Franck Dupin – Posture du CDO : ni DSI bis, ni gourou tech, mais allié des métiers !

Est-ce que tu pourrais te présenter en quelques mots ? Comment en es-tu arrivé à ce poste de Chief Data Officer ?

Je viens d’un parcours d’ingénieur, avec une passion pour les sciences et pour la capacité à expliquer les phénomènes de manière rationnelle et déterministe. J’ai toujours aimé comprendre « pourquoi » et « comment » les choses fonctionnent. Très vite, je me suis intéressé à l’innovation et à la transformation des métiers : simplification, automatisation, fluidification des processus… Tout ce qui permet de rendre le quotidien plus efficace et plus simple. C’est ce qui m’a naturellement conduit vers la data et, aujourd’hui, vers le rôle de Chief Data Officer.

Justement, selon toi, qu’est-ce qu’une bonne posture de Chief Data Officer ?

D’abord, il faut rappeler que la place de la data dans l’organisation est encore récente et varie beaucoup d’une entreprise à l’autre : on peut la retrouver sous l’IT, le digital, la stratégie ou le marketing. La clé, c’est d’avoir un sponsoring clair de la direction, sans ambiguïté sur la légitimité du sujet data.
Ensuite, il ne faut pas oublier que c’est avant tout une fonction support. Cela signifie être proche du terrain, comprendre les métiers, participer à leurs discussions, et traduire les besoins en solutions concrètes. La proximité avec le métier est, pour moi, essentielle.

Concrètement, comment cela se traduit-il ?

Il faut oser s’immerger dans les équipes : assister à des réunions commerciales, marketing, opérationnelles… Bref, sortir de sa bulle data pour observer le quotidien des métiers et apporter un regard analytique pertinent.

Quelles sont, selon toi, les qualités personnelles d’un bon CDO ?

Deux qualités me semblent clés :

  • L’esprit analytique, pour décrypter les données, comprendre les usages et identifier les irritants.

  • La créativité, pour repérer des opportunités, simplifier, transformer.
    Quand ces deux dimensions se combinent, cela ouvre beaucoup de perspectives.
    À cela s’ajoute une forte dose d’empathie : le CDO reste dans une posture de support, au service des métiers comme de la technique.

Y a-t-il un piège à éviter absolument ?

Oui : se limiter à la technique.
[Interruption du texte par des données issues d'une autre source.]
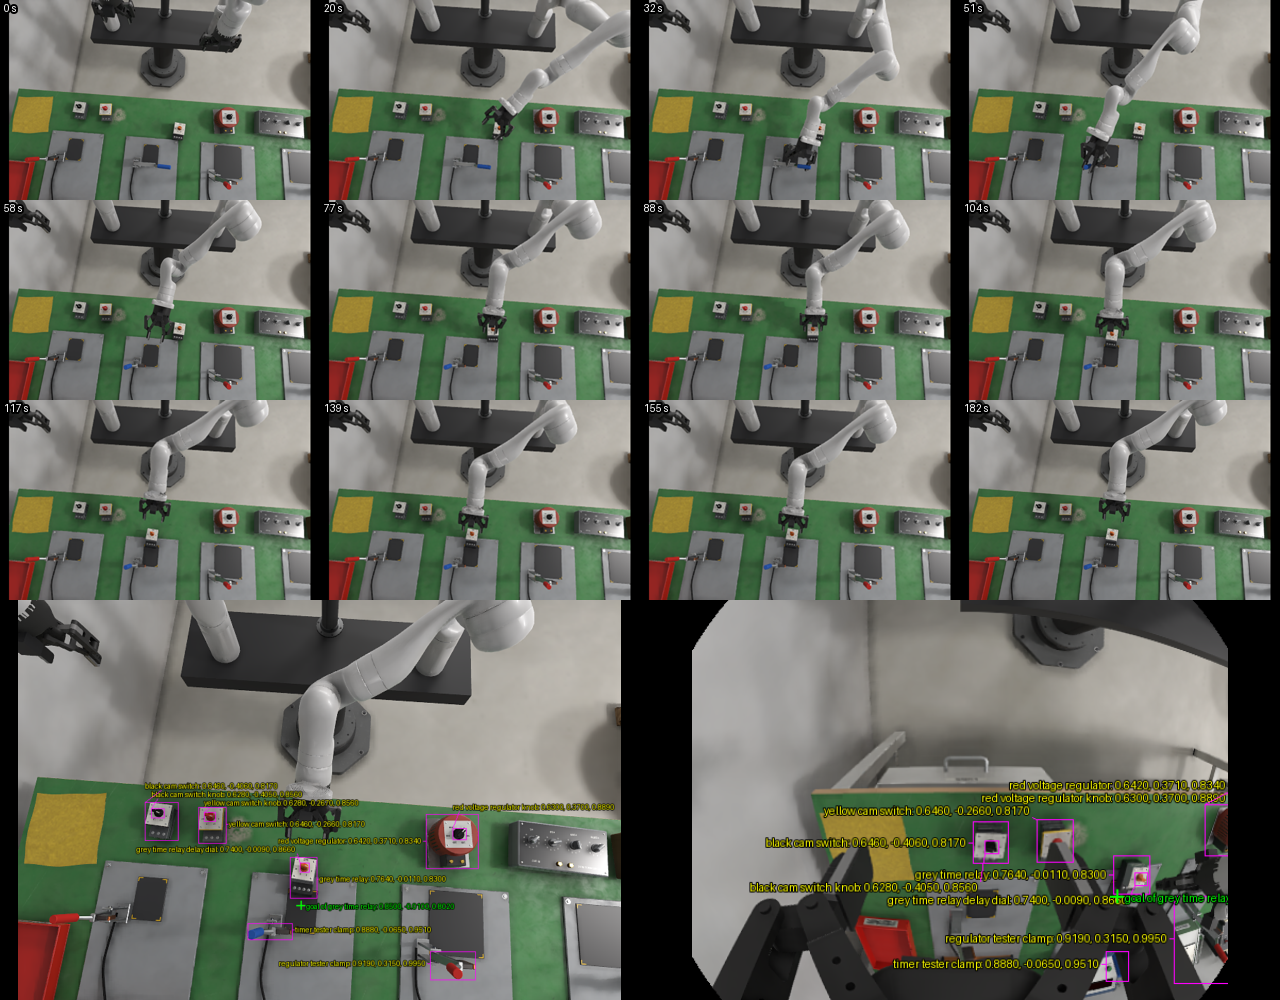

Le CDO n’est pas un DSI bis. On peut produire le meilleur score, le plus bel algorithme ou le tableau de bord le plus complet… si les métiers ne comprennent pas, n’adhèrent pas ou ne font pas confiance au livrable, il ne sera pas utilisé. Le succès d’un projet data repose pour deux tiers sur l’accompagnement et la pédagogie.

Justement, comment éviter de se transformer en DSI bis ?

En restant concentré sur le rôle de médiateur entre la data et le métier. L’architecture technique, oui, mais sans jamais se substituer au DSI. Le CDO doit parler le langage du métier, comprendre ses besoins, et l’accompagner dans la transformation et la simplification de ses processus.

La data peut parfois sembler froide et technique. Comment susciter l’adhésion humaine autour des projets ?

En partant des irritants métiers. Lorsque l’on montre qu’un projet va simplifier une tâche chronophage, libérer du temps ou améliorer la qualité d’un process, l’adhésion est beaucoup plus naturelle. Ensuite, on peut élargir vers la création de valeur, mais commencer par résoudre les irritants reste une clé efficace.

Comment organises-tu la collaboration avec les autres métiers ?

Dans une organisation décentralisée comme la nôtre, chaque métier dispose de ses propres data analysts. Il a donc fallu mettre en place une gouvernance claire : data analysts, data référents, data owners, chacun avec ses responsabilités. Nous avons aussi structuré des comités à différents niveaux, jusqu’au comité data stratégique avec les exécutifs, pour valider les choix et les budgets. Cela permet à la fois de responsabiliser les équipes locales et de garantir la cohérence globale.

Le sponsoring reste donc un point central ?

Absolument. Dans un environnement comme une banque, par exemple, le sponsor veut une vision unique et partagée des chiffres. Cela oblige l’ensemble de l’organisation à rester coordonné et discipliné, et à parler d’une seule voix.

Pour conclure, quel conseil donnerais-tu à un futur Chief Data Officer ?

D’être au plus près du métier et de consacrer beaucoup de temps à l’adoption des livrables. Un projet data n’a de valeur que s’il est compris, co-construit et utilisé par les métiers. Et bien sûr, il faut garder un contact régulier avec le sponsor, pour maintenir son engagement et démontrer le ROI des projets. En résumé : le métier d’abord, la technique suivra.